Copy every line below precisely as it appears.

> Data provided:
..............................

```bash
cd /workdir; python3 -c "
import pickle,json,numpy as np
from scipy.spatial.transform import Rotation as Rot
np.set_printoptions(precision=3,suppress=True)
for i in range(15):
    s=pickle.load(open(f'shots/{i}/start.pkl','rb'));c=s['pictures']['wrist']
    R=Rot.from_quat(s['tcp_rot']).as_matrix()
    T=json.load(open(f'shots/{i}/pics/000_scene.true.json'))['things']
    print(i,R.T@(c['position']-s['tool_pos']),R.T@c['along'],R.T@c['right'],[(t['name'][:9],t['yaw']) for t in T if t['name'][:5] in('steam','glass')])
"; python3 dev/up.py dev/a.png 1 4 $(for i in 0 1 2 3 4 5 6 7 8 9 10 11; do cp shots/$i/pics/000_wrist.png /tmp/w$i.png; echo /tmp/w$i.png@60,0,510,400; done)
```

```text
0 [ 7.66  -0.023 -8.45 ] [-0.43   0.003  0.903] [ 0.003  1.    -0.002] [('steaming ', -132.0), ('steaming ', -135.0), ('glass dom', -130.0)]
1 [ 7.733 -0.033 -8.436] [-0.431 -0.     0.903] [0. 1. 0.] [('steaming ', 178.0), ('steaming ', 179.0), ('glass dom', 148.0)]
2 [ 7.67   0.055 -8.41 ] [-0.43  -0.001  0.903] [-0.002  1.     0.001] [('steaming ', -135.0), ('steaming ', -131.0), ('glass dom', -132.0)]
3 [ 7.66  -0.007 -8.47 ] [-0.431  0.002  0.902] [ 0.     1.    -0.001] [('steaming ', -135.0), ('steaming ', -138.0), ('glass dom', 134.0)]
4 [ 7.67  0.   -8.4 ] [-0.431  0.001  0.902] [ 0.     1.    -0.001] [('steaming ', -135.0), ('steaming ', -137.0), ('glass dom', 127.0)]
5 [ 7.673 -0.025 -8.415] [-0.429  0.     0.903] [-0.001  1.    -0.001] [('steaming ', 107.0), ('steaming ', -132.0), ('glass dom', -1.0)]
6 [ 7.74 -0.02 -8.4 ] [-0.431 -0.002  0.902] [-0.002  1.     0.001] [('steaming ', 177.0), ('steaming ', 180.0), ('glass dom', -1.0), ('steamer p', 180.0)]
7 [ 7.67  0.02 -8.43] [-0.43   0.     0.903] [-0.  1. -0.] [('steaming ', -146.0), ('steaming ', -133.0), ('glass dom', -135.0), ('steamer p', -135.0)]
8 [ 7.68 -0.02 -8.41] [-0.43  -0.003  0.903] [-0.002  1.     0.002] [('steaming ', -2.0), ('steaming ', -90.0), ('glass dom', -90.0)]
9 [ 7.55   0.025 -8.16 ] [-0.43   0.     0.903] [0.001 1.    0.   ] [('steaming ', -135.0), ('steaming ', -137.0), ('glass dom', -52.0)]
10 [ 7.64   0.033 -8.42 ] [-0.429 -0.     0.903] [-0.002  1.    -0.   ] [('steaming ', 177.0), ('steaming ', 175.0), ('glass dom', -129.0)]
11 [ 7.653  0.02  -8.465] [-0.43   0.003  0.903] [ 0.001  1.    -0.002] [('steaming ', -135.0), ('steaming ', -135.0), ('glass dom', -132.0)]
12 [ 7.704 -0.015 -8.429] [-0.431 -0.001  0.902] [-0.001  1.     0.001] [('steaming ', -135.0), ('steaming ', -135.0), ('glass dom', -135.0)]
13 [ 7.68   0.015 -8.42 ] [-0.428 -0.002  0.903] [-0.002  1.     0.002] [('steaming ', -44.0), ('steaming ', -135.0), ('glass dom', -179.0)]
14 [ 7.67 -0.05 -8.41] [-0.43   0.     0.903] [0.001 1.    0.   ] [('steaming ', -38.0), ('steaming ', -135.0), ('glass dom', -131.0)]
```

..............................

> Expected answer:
```bash
cd /workdir; python3 -c "
import pickle,json,numpy as np
from scipy.spatial.transform import Rotation as Rot
np.set_printoptions(precision=3,suppress=True)
for i in range(15):
    s=pickle.load(open(f'shots/{i}/start.pkl','rb'));c=s['pictures']['wrist']
    R=Rot.from_quat(s['tcp_rot']).as_matrix()
    T=json.load(open(f'shots/{i}/pics/000_scene.true.json'))['things']
    print(i,R.T@(c['position']-s['tool_pos']),R.T@c['along'],R.T@c['right'],[(t['name'][:9],t['yaw']) for t in T if t['name'][:5] in('steam','glass')])
"; python3 dev/up.py dev/a.png 1 4 $(for i in 0 1 2 3 4 5 6 7 8 9 10 11; do cp shots/$i/pics/000_wrist.png /tmp/w$i.png; echo /tmp/w$i.png@60,0,510,400; done)
```

```text
0 [ 7.66  -0.023 -8.45 ] [-0.43   0.003  0.903] [ 0.003  1.    -0.002] [('steaming ', -132.0), ('steaming ', -135.0), ('glass dom', -130.0)]
1 [ 7.733 -0.033 -8.436] [-0.431 -0.     0.903] [0. 1. 0.] [('steaming ', 178.0), ('steaming ', 179.0), ('glass dom', 148.0)]
2 [ 7.67   0.055 -8.41 ] [-0.43  -0.001  0.903] [-0.002  1.     0.001] [('steaming ', -135.0), ('steaming ', -131.0), ('glass dom', -132.0)]
3 [ 7.66  -0.007 -8.47 ] [-0.431  0.002  0.902] [ 0.     1.    -0.001] [('steaming ', -135.0), ('steaming ', -138.0), ('glass dom', 134.0)]
4 [ 7.67  0.   -8.4 ] [-0.431  0.001  0.902] [ 0.     1.    -0.001] [('steaming ', -135.0), ('steaming ', -137.0), ('glass dom', 127.0)]
5 [ 7.673 -0.025 -8.415] [-0.429  0.     0.903] [-0.001  1.    -0.001] [('steaming ', 107.0), ('steaming ', -132.0), ('glass dom', -1.0)]
6 [ 7.74 -0.02 -8.4 ] [-0.431 -0.002  0.902] [-0.002  1.     0.001] [('steaming ', 177.0), ('steaming ', 180.0), ('glass dom', -1.0), ('steamer p', 180.0)]
7 [ 7.67  0.02 -8.43] [-0.43   0.     0.903] [-0.  1. -0.] [('steaming ', -146.0), ('steaming ', -133.0), ('glass dom', -135.0), ('steamer p', -135.0)]
8 [ 7.68 -0.02 -8.41] [-0.43  -0.003  0.903] [-0.002  1.     0.002] [('steaming ', -2.0), ('steaming ', -90.0), ('glass dom', -90.0)]
9 [ 7.55   0.025 -8.16 ] [-0.43   0.     0.903] [0.001 1.    0.   ] [('steaming ', -135.0), ('steaming ', -137.0), ('glass dom', -52.0)]
10 [ 7.64   0.033 -8.42 ] [-0.429 -0.     0.903] [-0.002  1.    -0.   ] [('steaming ', 177.0), ('steaming ', 175.0), ('glass dom', -129.0)]
11 [ 7.653  0.02  -8.465] [-0.43   0.003  0.903] [ 0.001  1.    -0.002] [('steaming ', -135.0), ('steaming ', -135.0), ('glass dom', -132.0)]
12 [ 7.704 -0.015 -8.429] [-0.431 -0.001  0.902] [-0.001  1.     0.001] [('steaming ', -135.0), ('steaming ', -135.0), ('glass dom', -135.0)]
13 [ 7.68   0.015 -8.42 ] [-0.428 -0.002  0.903] [-0.002  1.     0.002] [('steaming ', -44.0), ('steaming ', -135.0), ('glass dom', -179.0)]
14 [ 7.67 -0.05 -8.41] [-0.43   0.     0.903] [0.001 1.    0.   ] [('steaming ', -38.0), ('steaming ', -135.0), ('glass dom', -131.0)]
```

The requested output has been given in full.